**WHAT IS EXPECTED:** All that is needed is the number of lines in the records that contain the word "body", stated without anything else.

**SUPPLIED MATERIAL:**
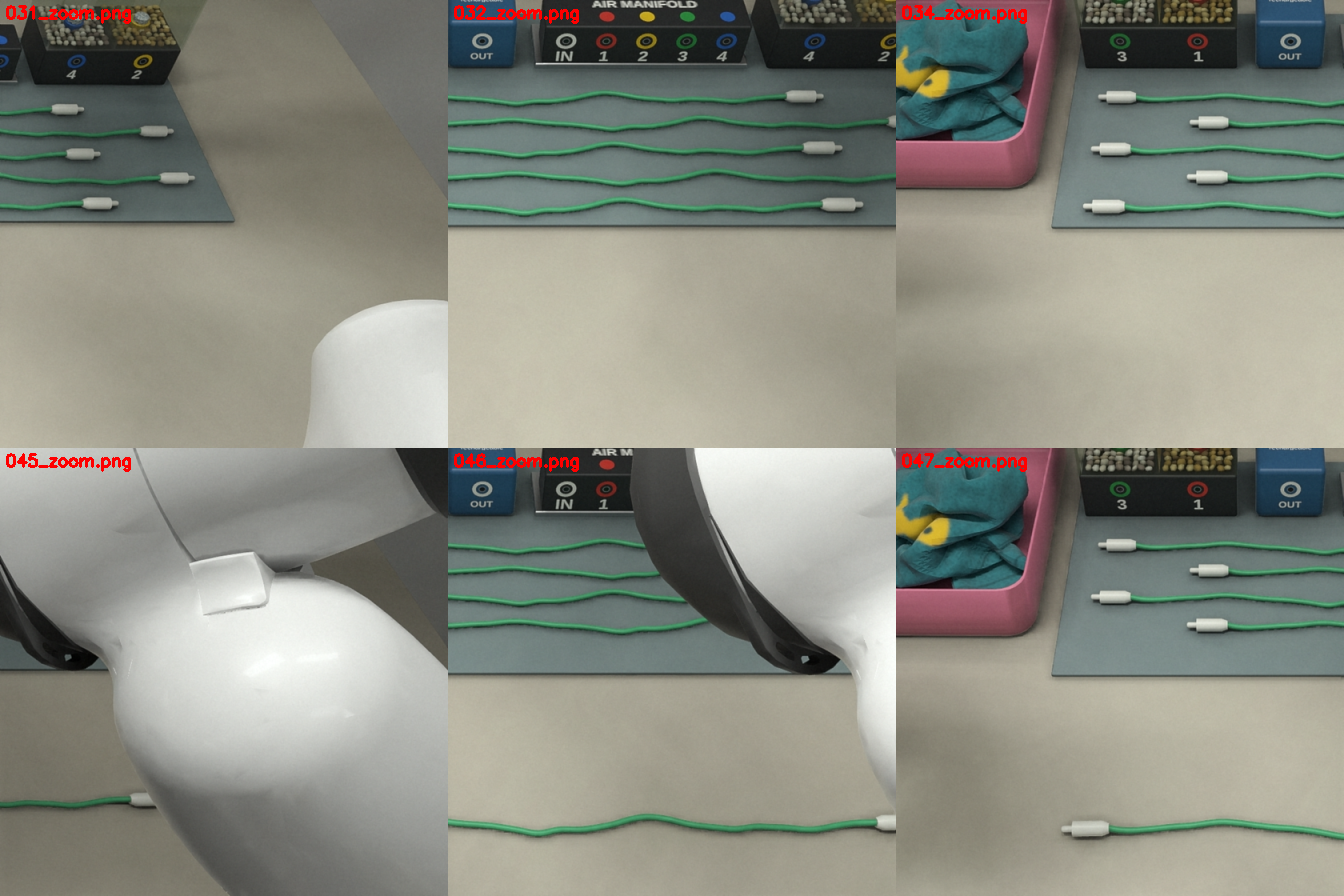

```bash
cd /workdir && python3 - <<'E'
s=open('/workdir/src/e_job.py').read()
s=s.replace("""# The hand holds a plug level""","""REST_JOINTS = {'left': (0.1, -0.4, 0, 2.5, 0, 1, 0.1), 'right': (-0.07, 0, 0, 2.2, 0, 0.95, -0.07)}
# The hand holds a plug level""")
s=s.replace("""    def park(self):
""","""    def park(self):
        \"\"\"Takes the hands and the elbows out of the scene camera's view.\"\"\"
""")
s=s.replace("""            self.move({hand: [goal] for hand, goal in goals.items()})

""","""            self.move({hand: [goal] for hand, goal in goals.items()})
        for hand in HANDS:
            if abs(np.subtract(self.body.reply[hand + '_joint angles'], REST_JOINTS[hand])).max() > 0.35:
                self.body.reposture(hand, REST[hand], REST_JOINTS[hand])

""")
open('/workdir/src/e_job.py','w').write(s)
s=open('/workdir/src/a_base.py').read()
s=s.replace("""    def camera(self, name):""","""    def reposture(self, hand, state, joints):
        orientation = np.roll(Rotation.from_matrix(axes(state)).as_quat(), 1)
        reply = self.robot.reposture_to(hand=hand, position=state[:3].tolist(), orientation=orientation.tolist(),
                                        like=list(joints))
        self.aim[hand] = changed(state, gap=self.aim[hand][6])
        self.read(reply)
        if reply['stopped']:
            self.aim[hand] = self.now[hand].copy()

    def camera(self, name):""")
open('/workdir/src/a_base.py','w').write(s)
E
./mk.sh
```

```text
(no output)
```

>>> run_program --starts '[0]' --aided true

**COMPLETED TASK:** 2